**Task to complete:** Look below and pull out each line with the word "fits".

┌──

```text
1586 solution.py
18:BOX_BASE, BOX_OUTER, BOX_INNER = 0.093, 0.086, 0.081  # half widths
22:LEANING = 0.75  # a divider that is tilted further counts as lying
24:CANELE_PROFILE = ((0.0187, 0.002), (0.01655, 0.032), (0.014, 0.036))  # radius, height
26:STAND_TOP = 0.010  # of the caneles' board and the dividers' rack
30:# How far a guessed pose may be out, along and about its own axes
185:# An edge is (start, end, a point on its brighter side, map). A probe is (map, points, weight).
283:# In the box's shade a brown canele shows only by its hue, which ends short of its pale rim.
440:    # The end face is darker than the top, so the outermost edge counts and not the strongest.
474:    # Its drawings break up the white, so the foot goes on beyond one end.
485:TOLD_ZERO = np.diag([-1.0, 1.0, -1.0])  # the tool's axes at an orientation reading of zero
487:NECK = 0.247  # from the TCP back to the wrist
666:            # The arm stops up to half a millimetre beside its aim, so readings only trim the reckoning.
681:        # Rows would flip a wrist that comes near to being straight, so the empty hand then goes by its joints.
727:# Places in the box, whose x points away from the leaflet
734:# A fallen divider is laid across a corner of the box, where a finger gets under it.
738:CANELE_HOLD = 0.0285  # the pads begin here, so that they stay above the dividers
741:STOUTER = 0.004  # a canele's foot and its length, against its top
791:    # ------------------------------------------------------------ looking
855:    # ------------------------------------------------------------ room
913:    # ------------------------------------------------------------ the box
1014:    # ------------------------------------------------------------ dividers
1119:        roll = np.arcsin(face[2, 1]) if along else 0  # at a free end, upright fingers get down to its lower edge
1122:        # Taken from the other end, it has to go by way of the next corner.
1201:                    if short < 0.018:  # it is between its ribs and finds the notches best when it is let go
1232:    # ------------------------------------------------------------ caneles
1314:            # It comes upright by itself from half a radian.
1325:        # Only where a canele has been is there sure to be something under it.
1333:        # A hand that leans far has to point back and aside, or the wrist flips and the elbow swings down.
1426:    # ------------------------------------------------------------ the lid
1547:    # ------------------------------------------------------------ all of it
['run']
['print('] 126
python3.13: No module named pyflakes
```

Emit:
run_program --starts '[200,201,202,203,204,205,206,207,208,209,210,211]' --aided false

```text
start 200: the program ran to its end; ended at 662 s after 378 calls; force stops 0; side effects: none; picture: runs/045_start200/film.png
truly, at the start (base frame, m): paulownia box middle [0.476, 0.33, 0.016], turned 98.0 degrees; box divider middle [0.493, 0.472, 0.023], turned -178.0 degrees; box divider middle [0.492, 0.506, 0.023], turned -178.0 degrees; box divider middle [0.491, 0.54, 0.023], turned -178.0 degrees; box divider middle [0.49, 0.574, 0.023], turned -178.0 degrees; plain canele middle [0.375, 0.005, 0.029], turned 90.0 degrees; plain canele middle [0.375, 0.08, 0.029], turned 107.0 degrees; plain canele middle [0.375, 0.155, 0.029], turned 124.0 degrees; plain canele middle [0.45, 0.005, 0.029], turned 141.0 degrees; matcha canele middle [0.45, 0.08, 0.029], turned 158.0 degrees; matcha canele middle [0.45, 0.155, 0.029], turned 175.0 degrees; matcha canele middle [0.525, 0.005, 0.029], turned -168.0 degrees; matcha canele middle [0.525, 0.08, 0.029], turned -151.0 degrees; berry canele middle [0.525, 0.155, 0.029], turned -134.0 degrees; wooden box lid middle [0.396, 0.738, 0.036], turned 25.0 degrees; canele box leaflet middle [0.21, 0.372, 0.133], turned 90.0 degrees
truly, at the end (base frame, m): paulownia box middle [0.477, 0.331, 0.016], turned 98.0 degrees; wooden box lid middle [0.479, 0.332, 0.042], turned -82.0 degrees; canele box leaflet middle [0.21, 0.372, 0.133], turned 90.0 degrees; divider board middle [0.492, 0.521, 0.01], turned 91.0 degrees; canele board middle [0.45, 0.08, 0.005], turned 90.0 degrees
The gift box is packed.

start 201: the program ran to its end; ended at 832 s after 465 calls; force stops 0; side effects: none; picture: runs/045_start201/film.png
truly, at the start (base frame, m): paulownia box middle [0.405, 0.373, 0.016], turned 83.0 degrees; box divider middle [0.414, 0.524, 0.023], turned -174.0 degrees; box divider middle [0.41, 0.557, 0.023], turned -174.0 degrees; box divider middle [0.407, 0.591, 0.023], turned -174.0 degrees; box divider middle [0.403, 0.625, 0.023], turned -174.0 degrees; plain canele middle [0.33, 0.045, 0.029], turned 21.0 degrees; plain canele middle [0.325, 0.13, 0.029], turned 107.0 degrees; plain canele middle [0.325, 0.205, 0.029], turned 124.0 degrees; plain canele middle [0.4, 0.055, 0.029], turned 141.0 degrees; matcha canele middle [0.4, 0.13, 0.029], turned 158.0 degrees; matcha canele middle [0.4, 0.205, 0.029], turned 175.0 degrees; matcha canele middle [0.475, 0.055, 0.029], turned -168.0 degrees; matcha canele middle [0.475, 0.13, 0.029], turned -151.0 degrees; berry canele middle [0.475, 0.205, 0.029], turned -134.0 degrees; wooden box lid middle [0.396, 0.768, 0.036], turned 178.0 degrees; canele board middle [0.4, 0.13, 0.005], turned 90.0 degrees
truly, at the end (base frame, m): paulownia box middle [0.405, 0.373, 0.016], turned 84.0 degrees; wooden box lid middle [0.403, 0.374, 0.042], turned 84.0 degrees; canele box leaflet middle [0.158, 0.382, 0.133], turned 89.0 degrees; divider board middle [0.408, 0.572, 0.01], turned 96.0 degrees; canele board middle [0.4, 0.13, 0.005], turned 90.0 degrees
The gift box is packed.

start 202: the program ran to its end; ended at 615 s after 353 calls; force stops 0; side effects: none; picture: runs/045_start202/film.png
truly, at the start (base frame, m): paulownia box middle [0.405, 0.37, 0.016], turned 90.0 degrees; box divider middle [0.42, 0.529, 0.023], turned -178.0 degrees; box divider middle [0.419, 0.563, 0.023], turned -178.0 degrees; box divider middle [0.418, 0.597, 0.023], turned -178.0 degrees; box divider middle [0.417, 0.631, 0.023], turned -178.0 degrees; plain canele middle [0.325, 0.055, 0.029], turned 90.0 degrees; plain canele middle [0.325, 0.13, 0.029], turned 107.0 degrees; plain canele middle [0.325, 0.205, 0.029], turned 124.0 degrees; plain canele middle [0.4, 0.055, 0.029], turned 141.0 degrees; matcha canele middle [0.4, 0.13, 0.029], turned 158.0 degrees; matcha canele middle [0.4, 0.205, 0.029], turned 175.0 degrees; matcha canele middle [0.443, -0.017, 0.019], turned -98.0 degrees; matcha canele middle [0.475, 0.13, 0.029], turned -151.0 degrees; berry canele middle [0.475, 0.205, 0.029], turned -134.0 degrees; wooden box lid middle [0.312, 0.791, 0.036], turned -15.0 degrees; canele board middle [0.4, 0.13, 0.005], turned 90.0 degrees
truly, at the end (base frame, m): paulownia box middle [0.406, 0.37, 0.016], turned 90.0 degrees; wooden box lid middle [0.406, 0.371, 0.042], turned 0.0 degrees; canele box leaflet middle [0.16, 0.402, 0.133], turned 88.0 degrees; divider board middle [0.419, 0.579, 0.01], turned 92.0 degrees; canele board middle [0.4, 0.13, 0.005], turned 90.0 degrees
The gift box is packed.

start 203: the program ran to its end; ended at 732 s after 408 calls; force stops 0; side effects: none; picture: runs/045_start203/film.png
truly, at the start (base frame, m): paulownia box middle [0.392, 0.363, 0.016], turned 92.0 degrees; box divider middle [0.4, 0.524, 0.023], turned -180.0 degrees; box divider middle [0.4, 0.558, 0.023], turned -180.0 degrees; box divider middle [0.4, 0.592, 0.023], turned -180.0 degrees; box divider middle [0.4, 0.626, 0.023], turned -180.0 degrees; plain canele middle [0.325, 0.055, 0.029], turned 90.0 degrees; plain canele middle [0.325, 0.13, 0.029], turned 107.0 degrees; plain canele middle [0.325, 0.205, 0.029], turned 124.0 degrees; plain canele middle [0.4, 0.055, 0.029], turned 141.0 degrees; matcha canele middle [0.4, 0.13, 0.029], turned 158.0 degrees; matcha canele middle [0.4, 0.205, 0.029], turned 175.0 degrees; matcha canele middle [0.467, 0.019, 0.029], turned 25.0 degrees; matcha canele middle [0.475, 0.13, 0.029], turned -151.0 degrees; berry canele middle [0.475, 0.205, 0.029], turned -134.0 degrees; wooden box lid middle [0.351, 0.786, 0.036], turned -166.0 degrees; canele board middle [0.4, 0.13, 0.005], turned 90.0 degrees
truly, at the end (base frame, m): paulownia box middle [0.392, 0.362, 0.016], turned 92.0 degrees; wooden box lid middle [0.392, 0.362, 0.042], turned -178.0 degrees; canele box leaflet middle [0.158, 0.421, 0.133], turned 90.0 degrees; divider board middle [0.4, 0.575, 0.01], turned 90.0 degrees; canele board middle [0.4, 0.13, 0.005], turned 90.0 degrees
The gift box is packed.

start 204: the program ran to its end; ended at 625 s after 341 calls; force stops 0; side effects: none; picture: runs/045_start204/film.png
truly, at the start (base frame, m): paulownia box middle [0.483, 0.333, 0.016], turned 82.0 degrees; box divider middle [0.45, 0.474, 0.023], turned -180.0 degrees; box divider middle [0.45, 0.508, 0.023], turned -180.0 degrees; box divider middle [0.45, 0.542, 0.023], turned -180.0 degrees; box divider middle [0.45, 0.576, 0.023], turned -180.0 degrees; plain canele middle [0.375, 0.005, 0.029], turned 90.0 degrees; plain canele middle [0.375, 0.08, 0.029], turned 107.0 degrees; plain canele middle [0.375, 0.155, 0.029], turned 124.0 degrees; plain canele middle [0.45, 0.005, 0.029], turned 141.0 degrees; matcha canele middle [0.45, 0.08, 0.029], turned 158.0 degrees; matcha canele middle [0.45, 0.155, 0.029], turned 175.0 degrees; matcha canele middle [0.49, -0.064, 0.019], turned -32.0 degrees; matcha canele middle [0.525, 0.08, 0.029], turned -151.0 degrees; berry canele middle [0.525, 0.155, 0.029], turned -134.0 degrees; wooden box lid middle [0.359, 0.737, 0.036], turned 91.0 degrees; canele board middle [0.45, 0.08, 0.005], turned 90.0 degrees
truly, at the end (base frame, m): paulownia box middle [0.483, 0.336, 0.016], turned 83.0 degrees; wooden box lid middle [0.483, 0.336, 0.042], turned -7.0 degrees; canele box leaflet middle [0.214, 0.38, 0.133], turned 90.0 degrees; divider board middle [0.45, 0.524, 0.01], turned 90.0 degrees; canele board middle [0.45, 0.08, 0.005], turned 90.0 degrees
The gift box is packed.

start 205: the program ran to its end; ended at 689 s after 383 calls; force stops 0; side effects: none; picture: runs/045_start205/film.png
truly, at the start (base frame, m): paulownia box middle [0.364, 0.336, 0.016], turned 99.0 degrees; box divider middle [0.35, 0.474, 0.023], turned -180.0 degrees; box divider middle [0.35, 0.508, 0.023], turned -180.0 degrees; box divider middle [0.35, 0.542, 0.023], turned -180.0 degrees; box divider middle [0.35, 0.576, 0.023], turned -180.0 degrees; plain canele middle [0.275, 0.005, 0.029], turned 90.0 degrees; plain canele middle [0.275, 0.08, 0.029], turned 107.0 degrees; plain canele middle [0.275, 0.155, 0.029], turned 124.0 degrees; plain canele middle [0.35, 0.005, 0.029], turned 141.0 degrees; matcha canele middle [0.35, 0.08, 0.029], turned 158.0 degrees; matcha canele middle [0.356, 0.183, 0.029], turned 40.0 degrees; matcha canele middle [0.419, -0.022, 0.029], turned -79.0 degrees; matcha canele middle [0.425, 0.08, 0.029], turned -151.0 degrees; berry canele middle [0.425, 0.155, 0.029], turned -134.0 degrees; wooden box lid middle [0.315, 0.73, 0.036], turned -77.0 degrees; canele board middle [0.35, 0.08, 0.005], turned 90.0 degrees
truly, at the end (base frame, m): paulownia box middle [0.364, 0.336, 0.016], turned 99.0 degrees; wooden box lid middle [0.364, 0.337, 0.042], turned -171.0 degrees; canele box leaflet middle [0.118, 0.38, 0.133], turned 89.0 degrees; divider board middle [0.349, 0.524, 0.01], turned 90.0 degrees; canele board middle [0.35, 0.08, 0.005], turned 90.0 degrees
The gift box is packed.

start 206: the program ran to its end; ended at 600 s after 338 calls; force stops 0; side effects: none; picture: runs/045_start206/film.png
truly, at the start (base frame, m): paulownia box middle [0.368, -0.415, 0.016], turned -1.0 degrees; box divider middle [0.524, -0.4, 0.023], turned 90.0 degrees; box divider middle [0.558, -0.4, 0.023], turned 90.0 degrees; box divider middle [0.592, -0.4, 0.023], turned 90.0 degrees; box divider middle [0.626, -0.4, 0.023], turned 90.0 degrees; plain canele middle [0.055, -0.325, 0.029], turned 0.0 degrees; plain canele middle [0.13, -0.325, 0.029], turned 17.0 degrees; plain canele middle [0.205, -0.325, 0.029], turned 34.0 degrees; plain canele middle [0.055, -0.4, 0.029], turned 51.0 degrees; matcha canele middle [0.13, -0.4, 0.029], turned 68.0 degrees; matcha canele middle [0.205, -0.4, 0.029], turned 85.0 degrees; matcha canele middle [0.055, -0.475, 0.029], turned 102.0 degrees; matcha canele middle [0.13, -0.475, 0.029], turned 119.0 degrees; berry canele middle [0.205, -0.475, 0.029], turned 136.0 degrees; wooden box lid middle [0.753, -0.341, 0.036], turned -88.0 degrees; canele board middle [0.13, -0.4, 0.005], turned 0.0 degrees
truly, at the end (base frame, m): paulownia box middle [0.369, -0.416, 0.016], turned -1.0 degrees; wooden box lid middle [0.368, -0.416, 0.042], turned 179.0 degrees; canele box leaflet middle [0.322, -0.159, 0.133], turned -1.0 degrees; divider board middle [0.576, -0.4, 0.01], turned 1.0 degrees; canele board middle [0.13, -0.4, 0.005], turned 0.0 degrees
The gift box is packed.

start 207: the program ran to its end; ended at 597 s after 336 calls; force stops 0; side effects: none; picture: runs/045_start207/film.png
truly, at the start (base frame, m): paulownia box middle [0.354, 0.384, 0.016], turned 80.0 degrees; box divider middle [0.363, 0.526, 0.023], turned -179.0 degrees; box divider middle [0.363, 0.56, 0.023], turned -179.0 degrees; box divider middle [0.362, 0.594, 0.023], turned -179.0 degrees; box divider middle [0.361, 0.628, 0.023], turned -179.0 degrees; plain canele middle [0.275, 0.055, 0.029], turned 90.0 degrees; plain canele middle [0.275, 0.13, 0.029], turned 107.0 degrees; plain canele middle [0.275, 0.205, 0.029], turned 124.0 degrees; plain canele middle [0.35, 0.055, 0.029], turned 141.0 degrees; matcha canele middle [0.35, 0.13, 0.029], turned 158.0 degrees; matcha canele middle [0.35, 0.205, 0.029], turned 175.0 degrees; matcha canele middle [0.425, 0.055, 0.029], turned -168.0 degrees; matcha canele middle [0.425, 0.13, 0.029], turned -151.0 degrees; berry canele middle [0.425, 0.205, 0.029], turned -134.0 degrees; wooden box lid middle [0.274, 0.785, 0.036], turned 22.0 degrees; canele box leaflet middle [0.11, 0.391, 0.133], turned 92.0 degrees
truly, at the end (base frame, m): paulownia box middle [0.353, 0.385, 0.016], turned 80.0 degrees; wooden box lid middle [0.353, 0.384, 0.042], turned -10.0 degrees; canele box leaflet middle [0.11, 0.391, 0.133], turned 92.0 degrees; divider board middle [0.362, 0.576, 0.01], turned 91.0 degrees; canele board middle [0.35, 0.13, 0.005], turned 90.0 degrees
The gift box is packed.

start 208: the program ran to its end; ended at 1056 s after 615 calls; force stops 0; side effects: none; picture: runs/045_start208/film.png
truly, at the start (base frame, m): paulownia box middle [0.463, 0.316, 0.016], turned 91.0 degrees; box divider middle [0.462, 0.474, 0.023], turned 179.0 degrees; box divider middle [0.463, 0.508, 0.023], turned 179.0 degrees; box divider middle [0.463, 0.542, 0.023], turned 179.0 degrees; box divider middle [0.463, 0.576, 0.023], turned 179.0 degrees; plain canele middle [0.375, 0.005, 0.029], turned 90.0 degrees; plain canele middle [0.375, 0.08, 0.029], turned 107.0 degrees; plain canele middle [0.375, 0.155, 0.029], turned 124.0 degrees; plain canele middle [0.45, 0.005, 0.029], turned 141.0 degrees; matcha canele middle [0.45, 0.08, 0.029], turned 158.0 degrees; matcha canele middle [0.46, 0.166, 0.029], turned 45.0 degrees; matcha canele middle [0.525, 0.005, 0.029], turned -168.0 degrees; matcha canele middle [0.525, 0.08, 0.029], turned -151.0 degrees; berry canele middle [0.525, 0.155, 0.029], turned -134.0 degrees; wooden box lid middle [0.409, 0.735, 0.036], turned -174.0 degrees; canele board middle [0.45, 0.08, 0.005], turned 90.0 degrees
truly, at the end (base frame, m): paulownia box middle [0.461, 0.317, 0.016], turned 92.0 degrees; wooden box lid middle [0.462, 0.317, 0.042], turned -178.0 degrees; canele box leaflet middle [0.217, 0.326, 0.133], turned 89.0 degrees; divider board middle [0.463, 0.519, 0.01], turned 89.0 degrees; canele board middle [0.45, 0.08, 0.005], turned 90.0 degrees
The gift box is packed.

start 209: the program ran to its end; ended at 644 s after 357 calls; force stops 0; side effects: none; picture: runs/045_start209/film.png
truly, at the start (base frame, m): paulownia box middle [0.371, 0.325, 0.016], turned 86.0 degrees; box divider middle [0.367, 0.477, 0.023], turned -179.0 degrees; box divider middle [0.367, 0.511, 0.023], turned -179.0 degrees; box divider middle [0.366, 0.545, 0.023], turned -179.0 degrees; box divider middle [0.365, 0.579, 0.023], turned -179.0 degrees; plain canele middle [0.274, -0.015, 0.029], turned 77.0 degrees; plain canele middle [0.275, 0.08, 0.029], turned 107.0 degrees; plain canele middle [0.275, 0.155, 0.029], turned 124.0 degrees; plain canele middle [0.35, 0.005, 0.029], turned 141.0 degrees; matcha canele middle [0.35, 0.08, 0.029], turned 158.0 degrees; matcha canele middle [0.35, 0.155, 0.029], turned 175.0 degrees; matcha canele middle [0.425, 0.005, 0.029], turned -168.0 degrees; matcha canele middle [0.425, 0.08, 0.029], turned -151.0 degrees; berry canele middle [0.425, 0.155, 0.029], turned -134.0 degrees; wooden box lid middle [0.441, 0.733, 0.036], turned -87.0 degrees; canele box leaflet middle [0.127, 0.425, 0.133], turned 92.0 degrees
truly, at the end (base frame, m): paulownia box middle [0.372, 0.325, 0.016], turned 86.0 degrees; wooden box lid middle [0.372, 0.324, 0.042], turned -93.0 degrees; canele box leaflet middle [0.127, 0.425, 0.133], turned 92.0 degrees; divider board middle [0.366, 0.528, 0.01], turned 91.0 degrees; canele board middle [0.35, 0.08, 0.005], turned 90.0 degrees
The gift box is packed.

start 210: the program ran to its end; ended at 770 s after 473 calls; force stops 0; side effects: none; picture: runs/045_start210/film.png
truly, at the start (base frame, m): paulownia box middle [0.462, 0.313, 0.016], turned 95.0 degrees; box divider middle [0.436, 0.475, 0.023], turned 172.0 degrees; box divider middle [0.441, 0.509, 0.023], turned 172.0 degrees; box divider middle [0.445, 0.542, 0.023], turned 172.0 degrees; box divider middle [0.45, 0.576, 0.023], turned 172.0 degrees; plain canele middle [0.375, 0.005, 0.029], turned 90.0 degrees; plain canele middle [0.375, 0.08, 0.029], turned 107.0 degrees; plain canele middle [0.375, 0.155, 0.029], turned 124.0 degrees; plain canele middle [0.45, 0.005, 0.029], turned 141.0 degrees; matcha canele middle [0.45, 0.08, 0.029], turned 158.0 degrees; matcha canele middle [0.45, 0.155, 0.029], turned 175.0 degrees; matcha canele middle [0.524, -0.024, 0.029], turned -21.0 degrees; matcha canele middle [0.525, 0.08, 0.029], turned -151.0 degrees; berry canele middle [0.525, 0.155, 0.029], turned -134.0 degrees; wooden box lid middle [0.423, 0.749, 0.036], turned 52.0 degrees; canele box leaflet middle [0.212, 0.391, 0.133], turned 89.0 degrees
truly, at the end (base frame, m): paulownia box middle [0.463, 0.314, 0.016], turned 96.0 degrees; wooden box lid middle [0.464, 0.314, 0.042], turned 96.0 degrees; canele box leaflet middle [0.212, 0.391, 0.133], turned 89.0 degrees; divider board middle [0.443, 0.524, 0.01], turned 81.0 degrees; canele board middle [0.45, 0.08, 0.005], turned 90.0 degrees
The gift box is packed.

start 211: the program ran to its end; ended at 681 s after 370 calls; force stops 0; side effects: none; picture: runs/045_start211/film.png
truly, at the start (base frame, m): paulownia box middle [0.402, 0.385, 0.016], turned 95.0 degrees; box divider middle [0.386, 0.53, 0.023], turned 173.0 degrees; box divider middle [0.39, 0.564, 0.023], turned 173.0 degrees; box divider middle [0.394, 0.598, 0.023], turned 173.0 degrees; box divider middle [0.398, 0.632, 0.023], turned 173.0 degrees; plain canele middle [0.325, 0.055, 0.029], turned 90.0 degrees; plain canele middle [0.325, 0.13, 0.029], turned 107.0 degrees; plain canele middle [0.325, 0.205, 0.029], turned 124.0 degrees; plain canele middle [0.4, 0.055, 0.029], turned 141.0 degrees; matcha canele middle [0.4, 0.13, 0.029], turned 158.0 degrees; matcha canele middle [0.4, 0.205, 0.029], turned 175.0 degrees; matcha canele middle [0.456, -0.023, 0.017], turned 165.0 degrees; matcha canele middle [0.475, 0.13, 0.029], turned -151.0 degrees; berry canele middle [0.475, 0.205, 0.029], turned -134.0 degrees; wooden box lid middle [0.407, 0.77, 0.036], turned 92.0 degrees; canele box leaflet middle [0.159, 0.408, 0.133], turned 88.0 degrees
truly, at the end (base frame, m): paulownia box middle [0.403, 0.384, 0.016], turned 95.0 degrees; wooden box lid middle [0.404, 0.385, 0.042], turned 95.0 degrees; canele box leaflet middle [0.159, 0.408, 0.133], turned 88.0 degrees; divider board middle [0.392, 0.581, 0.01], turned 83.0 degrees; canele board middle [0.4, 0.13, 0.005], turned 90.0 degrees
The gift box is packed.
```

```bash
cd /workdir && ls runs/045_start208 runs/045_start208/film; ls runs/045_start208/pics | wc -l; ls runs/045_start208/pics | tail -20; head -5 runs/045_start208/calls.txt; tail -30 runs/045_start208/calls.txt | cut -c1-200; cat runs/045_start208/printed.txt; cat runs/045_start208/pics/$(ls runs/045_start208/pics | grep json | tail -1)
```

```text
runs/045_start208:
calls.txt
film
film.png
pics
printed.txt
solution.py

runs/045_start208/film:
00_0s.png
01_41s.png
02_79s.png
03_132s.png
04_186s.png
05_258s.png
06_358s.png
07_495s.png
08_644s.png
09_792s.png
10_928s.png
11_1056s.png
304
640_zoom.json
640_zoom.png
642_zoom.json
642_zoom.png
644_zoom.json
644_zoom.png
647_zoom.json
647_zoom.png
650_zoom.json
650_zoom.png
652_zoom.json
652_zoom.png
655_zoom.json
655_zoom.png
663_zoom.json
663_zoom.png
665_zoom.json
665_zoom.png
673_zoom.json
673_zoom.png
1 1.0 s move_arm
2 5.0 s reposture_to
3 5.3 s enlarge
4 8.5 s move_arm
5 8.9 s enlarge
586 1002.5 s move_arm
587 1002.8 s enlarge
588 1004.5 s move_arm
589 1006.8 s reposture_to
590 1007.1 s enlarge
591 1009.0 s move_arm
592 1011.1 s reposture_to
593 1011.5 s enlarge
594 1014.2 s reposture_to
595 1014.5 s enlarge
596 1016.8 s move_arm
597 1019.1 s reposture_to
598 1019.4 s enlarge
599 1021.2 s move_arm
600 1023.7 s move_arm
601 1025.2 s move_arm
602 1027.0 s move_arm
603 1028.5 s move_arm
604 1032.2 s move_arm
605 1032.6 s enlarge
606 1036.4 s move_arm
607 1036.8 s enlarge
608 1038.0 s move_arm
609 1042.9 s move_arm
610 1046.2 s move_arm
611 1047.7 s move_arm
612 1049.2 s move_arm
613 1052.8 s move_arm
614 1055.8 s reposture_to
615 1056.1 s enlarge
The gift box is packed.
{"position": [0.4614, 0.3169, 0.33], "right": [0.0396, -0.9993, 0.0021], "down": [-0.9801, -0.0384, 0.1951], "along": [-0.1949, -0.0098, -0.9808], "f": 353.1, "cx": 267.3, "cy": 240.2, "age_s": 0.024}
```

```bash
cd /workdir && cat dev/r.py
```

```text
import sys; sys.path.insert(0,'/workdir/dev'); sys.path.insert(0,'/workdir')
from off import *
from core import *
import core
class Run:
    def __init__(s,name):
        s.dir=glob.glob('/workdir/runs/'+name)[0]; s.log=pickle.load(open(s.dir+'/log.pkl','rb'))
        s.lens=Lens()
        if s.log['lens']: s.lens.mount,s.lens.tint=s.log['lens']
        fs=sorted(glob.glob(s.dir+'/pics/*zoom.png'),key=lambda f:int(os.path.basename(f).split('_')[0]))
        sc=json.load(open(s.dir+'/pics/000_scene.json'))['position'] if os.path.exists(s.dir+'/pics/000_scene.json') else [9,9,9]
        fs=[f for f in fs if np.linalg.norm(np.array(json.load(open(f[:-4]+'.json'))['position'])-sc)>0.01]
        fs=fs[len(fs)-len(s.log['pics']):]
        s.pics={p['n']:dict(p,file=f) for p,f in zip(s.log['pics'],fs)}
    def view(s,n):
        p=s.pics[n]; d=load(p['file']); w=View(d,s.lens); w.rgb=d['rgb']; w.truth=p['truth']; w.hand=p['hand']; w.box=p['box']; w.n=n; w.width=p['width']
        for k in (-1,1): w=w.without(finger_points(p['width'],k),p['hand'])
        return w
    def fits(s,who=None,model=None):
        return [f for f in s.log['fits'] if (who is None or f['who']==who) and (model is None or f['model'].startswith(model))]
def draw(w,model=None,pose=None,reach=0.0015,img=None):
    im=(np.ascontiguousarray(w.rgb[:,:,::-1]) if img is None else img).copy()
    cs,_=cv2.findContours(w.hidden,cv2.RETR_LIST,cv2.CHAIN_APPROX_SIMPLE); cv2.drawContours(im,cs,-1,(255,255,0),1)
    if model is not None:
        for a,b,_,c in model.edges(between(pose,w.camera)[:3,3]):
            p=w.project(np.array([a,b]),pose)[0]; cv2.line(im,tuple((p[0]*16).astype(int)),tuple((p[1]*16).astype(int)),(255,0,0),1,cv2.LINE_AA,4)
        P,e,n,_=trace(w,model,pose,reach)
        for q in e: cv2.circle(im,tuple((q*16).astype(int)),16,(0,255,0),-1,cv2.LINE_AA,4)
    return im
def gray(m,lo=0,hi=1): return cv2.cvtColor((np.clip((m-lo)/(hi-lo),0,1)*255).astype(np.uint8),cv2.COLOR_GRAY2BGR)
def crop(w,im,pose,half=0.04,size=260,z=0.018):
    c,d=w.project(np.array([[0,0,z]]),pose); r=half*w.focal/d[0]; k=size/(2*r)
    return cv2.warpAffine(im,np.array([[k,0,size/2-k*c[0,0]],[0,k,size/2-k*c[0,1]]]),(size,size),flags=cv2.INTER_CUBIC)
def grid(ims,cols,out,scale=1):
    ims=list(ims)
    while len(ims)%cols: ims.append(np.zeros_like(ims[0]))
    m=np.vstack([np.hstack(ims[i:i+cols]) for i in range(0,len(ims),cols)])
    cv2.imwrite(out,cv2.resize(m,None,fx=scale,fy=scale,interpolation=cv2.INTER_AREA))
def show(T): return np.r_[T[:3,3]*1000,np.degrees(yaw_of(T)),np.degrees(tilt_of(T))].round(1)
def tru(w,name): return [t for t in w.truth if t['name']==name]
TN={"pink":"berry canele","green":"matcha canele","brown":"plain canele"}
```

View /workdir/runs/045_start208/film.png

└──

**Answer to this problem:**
    def fits(s,who=None,model=None):
        return [f for f in s.log['fits'] if (who is None or f['who']==who) and (model is None or f['model'].startswith(model))]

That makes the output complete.